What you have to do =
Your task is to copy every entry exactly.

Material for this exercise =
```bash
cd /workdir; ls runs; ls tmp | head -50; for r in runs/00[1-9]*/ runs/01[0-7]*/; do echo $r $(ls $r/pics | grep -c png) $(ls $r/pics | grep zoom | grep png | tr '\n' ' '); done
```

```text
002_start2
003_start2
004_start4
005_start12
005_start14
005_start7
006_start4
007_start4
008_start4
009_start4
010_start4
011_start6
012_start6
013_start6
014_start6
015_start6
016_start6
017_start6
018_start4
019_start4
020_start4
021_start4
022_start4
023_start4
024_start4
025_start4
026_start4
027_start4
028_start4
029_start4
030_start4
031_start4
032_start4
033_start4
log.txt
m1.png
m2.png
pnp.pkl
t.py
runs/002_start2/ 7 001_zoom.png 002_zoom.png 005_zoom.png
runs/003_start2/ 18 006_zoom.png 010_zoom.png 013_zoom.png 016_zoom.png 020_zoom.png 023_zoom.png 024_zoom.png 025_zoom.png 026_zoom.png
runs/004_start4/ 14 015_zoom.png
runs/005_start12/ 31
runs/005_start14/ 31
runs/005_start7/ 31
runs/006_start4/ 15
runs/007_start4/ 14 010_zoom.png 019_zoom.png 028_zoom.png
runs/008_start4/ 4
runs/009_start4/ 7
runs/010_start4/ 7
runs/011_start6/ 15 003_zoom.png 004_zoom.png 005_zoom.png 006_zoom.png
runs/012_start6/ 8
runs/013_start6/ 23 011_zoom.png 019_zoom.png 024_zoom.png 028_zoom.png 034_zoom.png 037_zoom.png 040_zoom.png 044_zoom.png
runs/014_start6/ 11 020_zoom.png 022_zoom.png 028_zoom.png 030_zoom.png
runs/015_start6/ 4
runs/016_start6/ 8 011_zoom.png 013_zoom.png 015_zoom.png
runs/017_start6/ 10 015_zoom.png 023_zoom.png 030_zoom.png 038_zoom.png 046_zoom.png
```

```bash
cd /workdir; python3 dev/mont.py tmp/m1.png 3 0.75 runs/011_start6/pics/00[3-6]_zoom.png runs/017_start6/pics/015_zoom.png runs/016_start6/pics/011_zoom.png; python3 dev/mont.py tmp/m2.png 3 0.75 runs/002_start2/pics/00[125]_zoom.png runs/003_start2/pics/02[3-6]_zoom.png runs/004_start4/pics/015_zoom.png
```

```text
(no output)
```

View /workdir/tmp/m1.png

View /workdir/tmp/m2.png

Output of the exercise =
```bash
cd /workdir; ls runs; ls tmp | head -50; for r in runs/00[1-9]*/ runs/01[0-7]*/; do echo $r $(ls $r/pics | grep -c png) $(ls $r/pics | grep zoom | grep png | tr '\n' ' '); done
```

```text
002_start2
003_start2
004_start4
005_start12
005_start14
005_start7
006_start4
007_start4
008_start4
009_start4
010_start4
011_start6
012_start6
013_start6
014_start6
015_start6
016_start6
017_start6
018_start4
019_start4
020_start4
021_start4
022_start4
023_start4
024_start4
025_start4
026_start4
027_start4
028_start4
029_start4
030_start4
031_start4
032_start4
033_start4
log.txt
m1.png
m2.png
pnp.pkl
t.py
runs/002_start2/ 7 001_zoom.png 002_zoom.png 005_zoom.png
runs/003_start2/ 18 006_zoom.png 010_zoom.png 013_zoom.png 016_zoom.png 020_zoom.png 023_zoom.png 024_zoom.png 025_zoom.png 026_zoom.png
runs/004_start4/ 14 015_zoom.png
runs/005_start12/ 31
runs/005_start14/ 31
runs/005_start7/ 31
runs/006_start4/ 15
runs/007_start4/ 14 010_zoom.png 019_zoom.png 028_zoom.png
runs/008_start4/ 4
runs/009_start4/ 7
runs/010_start4/ 7
runs/011_start6/ 15 003_zoom.png 004_zoom.png 005_zoom.png 006_zoom.png
runs/012_start6/ 8
runs/013_start6/ 23 011_zoom.png 019_zoom.png 024_zoom.png 028_zoom.png 034_zoom.png 037_zoom.png 040_zoom.png 044_zoom.png
runs/014_start6/ 11 020_zoom.png 022_zoom.png 028_zoom.png 030_zoom.png
runs/015_start6/ 4
runs/016_start6/ 8 011_zoom.png 013_zoom.png 015_zoom.png
runs/017_start6/ 10 015_zoom.png 023_zoom.png 030_zoom.png 038_zoom.png 046_zoom.png
```

```bash
cd /workdir; python3 dev/mont.py tmp/m1.png 3 0.75 runs/011_start6/pics/00[3-6]_zoom.png runs/017_start6/pics/015_zoom.png runs/016_start6/pics/011_zoom.png; python3 dev/mont.py tmp/m2.png 3 0.75 runs/002_start2/pics/00[125]_zoom.png runs/003_start2/pics/02[3-6]_zoom.png runs/004_start4/pics/015_zoom.png
```

```text
(no output)
```

View /workdir/tmp/m1.png

View /workdir/tmp/m2.png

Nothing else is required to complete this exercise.